From: David Edmondson <dme@dme.org>
To: Eric Blake <eblake@redhat.com>, Sam Eiderman <sameid@google.com>,
Kevin Wolf <kwolf@redhat.com>
Cc: Tony Zhang <tzz@google.com>,
Vladimir Sementsov-Ogievskiy <vsementsov@virtuozzo.com>,
qemu-devel@nongnu.org, qemu-block@nongnu.org,
Max Reitz <mreitz@redhat.com>
Subject: Re: Clarification regarding new qemu-img convert --target-is-zero flag
Date: Thu, 11 Jun 2020 11:58:02 +0100 [thread overview]
Message-ID: <m25zbx98ed.fsf@dme.org> (raw)
In-Reply-To: <03718921-c988-98e2-3a72-3f10b9f14fcd@redhat.com>
On Wednesday, 2020-06-10 at 11:21:27 -05, Eric Blake wrote:
> On 6/10/20 10:57 AM, David Edmondson wrote:
>> On Wednesday, 2020-06-10 at 10:48:52 -05, Eric Blake wrote:
>>
>>> On 6/10/20 10:42 AM, David Edmondson wrote:
>>>> On Wednesday, 2020-06-10 at 18:29:33 +03, Sam Eiderman wrote:
>>>>
>>>>> Excuse me,
>>>>>
>>>>> Vladimir already pointed out in the first comment that it will skip
>>>>> writing real zeroes later.
>>>>
>>>> Right.

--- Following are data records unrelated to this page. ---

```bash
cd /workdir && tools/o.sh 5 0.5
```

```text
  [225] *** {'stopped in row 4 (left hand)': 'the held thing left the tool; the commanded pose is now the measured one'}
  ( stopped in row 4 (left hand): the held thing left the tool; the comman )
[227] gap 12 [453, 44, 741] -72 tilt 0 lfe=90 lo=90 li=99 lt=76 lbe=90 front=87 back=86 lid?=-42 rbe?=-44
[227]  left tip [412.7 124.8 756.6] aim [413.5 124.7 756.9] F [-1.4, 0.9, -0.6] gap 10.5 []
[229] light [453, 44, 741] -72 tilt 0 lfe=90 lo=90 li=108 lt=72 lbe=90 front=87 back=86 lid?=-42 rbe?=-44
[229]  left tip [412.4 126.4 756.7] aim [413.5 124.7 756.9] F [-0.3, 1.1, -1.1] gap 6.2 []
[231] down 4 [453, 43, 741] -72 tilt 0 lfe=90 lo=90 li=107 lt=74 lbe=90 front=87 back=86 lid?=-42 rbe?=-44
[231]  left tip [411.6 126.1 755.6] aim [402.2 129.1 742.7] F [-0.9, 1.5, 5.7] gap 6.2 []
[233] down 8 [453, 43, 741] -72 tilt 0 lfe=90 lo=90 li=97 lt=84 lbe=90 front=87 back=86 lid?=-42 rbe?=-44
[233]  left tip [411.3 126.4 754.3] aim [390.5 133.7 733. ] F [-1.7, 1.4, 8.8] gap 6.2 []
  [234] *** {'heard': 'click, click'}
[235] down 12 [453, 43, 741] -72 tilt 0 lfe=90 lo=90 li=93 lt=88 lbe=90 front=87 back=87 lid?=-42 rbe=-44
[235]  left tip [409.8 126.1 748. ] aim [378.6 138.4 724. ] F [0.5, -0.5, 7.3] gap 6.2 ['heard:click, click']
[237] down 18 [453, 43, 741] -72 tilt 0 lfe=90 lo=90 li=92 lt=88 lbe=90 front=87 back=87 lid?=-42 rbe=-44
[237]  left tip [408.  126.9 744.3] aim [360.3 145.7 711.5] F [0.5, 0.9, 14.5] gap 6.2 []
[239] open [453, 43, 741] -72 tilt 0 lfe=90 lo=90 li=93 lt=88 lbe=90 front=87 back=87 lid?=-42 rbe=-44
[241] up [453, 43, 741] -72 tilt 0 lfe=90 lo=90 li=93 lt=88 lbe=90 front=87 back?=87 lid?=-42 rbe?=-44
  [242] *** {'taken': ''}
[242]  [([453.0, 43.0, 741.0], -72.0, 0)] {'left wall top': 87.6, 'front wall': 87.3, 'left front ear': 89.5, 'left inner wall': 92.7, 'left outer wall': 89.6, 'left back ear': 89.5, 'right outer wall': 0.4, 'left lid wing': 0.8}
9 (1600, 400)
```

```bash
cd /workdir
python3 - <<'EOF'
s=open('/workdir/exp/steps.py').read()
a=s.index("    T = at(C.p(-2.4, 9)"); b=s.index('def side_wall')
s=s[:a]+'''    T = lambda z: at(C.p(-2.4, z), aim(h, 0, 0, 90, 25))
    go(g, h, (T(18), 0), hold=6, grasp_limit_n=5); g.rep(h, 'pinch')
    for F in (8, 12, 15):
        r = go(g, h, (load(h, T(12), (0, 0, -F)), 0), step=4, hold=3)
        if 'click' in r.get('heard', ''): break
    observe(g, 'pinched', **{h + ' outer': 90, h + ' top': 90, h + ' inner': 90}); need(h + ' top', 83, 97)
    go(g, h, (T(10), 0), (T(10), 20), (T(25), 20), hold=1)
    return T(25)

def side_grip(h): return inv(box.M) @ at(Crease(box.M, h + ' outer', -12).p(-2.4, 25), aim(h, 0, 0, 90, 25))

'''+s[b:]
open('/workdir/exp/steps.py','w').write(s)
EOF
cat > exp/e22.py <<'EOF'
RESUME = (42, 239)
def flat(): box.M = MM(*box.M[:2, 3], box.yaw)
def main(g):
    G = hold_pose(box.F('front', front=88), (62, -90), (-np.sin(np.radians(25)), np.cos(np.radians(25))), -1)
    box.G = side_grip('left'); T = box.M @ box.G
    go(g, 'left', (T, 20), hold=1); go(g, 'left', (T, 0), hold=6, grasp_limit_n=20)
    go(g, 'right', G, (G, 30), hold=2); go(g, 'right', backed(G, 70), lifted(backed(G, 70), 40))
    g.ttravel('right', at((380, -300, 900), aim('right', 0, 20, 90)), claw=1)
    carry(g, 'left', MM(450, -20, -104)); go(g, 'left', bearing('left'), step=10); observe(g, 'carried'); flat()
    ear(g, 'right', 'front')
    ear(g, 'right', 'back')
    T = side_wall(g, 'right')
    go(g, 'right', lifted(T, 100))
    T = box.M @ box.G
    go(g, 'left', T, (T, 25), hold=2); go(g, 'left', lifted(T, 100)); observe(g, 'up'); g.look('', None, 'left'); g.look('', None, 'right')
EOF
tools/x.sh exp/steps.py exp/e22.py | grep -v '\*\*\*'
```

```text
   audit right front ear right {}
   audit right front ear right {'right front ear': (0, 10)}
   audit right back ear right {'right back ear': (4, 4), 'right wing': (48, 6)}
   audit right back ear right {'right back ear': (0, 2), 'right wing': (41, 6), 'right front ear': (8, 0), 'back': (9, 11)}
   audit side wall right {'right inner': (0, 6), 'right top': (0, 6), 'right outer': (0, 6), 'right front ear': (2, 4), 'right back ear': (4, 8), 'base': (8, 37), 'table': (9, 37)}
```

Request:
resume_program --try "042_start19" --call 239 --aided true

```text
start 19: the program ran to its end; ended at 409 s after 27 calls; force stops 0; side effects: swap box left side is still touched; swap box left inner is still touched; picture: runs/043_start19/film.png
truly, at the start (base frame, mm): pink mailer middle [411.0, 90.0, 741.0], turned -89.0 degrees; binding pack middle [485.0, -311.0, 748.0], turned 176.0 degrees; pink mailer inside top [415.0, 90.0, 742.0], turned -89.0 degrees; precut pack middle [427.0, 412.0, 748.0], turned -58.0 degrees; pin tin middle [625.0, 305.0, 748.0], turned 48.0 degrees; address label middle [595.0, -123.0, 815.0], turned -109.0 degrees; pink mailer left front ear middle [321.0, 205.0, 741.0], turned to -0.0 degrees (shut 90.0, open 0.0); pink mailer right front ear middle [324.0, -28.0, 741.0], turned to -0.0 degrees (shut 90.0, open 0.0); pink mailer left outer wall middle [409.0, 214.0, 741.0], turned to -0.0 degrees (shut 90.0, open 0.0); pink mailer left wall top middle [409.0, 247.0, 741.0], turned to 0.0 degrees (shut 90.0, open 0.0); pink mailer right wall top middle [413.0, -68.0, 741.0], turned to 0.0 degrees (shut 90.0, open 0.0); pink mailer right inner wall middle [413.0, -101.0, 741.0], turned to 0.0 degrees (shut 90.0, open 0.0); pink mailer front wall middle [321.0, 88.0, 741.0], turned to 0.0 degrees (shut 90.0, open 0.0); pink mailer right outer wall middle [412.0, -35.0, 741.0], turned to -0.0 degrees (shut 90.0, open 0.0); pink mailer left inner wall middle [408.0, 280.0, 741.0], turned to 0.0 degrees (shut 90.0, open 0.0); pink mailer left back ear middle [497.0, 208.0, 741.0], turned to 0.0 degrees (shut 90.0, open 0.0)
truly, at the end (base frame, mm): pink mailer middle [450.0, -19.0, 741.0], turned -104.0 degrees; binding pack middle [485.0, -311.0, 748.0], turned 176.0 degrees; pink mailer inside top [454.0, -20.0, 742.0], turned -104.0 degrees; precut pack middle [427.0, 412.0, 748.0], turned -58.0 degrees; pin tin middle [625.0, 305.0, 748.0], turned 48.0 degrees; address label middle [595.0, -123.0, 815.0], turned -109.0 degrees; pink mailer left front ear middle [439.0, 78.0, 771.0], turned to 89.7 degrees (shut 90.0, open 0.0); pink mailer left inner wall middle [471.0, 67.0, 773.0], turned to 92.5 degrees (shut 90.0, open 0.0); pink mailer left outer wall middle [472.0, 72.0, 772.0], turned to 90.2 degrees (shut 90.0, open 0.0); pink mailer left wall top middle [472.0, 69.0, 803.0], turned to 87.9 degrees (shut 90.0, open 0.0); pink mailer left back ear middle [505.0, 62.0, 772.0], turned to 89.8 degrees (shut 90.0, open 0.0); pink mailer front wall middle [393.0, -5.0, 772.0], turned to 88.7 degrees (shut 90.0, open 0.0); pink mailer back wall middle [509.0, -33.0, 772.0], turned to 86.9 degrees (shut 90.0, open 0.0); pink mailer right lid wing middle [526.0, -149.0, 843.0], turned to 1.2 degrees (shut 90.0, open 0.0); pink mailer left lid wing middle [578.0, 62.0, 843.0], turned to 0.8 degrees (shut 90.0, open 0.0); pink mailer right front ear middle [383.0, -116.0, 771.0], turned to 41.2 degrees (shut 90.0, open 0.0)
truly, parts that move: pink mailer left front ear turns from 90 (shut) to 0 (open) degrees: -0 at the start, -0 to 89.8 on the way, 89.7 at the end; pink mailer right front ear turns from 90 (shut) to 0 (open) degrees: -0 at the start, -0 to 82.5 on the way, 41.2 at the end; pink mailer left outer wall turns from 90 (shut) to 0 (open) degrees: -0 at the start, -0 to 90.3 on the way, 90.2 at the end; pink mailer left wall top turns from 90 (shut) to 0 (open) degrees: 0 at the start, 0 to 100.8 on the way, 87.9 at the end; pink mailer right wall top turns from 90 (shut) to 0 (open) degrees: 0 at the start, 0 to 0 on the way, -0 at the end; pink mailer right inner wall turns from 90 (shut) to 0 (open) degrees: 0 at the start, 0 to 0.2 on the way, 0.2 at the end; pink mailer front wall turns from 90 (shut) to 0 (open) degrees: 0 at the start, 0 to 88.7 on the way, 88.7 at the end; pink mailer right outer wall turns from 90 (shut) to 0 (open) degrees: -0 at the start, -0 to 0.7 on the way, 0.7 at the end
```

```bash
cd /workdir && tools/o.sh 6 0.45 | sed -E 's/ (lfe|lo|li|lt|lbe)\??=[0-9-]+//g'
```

That's why you want something like "--no-need-to-zero-initialise"
>>>> (the name keeps getting longer!), which would still write zeroes to the
>>>> blocks that should contain zeroes, as opposed to writing zeroes to
>>>> prepare the device.
>>>
>>> Or maybe something like:
>>>
>>> qemu-img convert --skip-unallocated
>>
>> This seems fine.
>>
>>> which says that a pre-zeroing pass may be attempted, but it if fails,
>>
>> This bit puzzles me. In what circumstances might we attempt but fail?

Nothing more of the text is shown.